Even during my Junior year in boarding school, I was called to the Headmaster’s office and advised, gently, to stop ‘burning the candle at both ends’. I said I would do my best. I guess my best was rubbish because in my Senior year they gave up and offered me the guest room downstairs after lights-out so that my flashlight under the covers would not keep my roommate awake or make me go blind.

So I have spent the past 60 years huffing my way through anyone’s suggestion of rest or naps or long sleeps as a road to anywhere worth arriving.

Fortunately now, though, since Covid and its silver lining of restructuring my work, I have opened my eyes to closing them, every afternoon. I’ve surprised myself.

I am following the example of my husband (always a good idea) who thinks a nap is the perfect thing and has zero guilt about it.
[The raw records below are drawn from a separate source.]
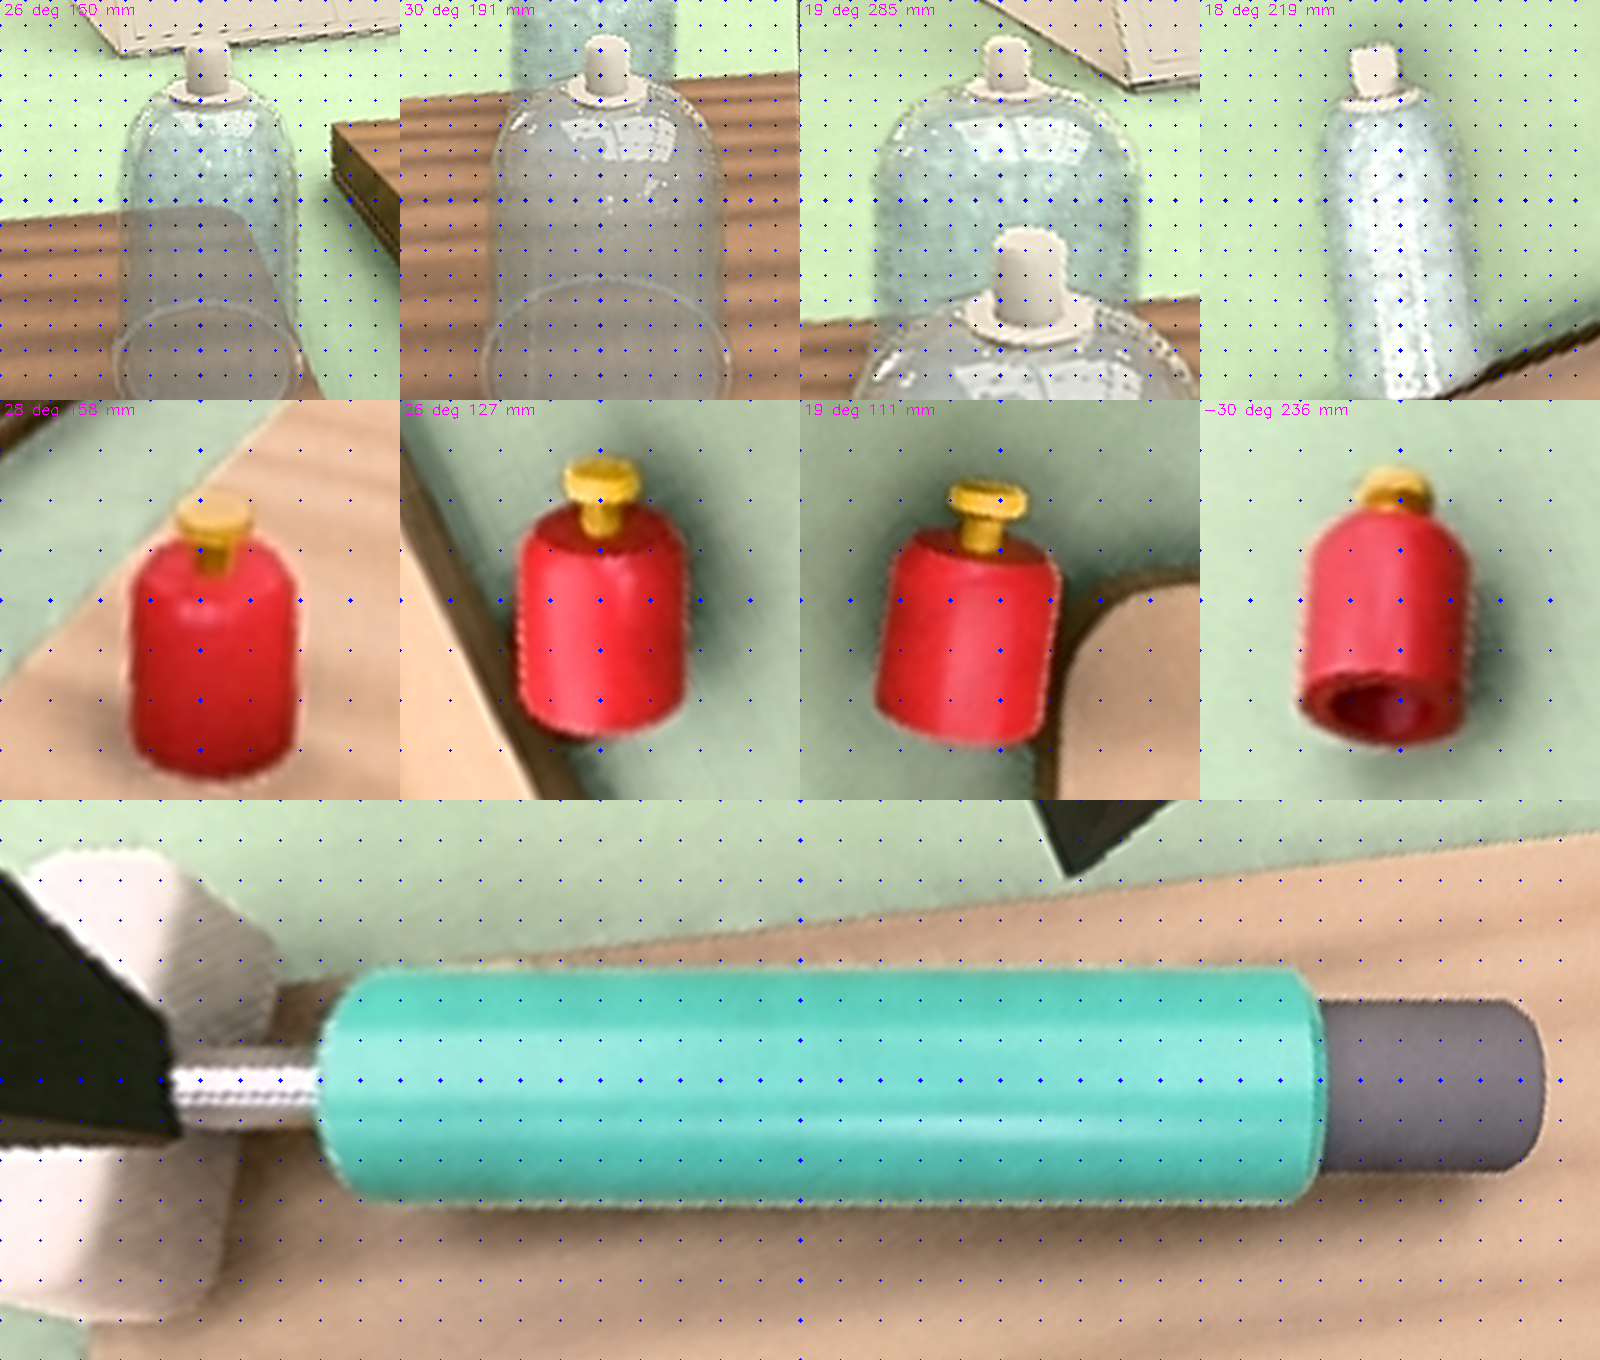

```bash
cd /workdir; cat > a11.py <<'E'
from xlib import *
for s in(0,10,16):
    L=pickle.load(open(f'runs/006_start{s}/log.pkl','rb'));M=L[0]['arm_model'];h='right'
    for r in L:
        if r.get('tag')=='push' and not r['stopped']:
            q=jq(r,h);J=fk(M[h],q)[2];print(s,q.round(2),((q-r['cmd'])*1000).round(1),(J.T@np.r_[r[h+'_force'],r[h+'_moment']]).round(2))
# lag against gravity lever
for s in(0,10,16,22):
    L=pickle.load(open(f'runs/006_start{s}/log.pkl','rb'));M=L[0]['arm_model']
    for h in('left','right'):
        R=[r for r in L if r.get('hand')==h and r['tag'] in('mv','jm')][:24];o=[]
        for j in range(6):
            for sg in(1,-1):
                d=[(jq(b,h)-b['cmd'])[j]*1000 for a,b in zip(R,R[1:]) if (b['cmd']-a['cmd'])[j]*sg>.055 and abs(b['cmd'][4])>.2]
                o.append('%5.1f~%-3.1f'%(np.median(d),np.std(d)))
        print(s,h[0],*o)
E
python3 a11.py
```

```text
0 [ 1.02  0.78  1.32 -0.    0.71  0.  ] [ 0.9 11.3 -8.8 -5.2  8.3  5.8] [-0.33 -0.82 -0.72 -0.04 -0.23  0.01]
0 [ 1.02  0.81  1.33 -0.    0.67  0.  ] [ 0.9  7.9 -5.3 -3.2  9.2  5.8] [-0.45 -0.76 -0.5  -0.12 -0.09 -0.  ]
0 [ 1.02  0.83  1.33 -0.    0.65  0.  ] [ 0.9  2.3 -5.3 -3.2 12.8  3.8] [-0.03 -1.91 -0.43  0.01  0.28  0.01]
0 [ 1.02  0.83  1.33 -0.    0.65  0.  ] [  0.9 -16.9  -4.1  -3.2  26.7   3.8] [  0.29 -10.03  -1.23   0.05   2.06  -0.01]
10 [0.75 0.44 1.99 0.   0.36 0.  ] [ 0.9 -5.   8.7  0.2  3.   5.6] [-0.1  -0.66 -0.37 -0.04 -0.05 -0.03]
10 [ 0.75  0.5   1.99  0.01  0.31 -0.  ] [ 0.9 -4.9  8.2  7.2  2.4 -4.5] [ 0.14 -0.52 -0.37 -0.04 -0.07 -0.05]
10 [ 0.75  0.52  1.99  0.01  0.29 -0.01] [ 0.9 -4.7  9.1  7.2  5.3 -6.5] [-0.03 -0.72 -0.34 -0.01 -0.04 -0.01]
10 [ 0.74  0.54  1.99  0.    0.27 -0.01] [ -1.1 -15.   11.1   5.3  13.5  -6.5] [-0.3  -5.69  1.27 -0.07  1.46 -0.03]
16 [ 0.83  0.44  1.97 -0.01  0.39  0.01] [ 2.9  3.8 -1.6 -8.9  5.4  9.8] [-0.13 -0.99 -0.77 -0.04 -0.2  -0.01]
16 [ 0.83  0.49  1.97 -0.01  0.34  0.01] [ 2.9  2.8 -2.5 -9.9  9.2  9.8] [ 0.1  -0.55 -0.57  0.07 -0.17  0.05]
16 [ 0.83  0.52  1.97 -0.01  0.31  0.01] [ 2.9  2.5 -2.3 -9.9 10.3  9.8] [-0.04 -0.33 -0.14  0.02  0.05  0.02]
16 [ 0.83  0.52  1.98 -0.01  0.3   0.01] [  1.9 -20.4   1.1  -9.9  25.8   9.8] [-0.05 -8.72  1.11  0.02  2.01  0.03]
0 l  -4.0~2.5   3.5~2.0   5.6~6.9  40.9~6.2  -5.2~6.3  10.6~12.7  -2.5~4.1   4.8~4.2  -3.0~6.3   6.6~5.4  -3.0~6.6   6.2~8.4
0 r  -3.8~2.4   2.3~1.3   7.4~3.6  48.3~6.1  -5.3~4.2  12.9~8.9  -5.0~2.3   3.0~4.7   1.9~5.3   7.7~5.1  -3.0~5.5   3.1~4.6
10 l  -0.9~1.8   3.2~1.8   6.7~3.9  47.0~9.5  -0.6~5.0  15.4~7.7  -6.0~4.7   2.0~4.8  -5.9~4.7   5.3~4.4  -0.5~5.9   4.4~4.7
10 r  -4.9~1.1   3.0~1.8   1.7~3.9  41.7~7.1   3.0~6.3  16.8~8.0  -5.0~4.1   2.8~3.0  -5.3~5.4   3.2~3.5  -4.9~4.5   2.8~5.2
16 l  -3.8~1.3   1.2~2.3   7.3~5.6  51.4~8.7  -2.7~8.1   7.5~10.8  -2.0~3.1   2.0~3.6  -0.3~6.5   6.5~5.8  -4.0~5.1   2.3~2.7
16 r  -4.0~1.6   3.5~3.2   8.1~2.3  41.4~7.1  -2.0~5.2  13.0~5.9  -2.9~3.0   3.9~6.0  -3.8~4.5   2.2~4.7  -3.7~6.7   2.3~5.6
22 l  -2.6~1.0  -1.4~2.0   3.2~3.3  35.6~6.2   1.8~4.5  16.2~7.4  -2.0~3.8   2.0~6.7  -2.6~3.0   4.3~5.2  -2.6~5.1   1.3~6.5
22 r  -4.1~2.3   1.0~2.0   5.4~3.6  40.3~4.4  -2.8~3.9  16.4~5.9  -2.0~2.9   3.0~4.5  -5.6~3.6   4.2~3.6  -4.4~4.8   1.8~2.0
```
But it took me three years of extremely gingerly edging towards a true nap. At first I lay on the bed fully clothed and closed my eyes for a few minutes. I did that for about year.

Then I allowed myself to pull up the duvet.

And then to change into a sleep tee (but not pyjamas. I still cannot do that; I shudder at the thought.)

And then to close the curtains half way.

And then not to set an alarm.

And finally to admit to a few people that I sometimes, often, sleep two whole hours.

But now. Now I am free! I am a Hersey follower!

The irony of its having taken the very concept of work (revolution against the systems of oppression that rely on exhaustion to insure compliance) to allow me to embrace rest and naps as a sign of intelligence and strength has not escaped me.

But ‘NAPPERS UNITE!’ cannot be a bad placard, can it?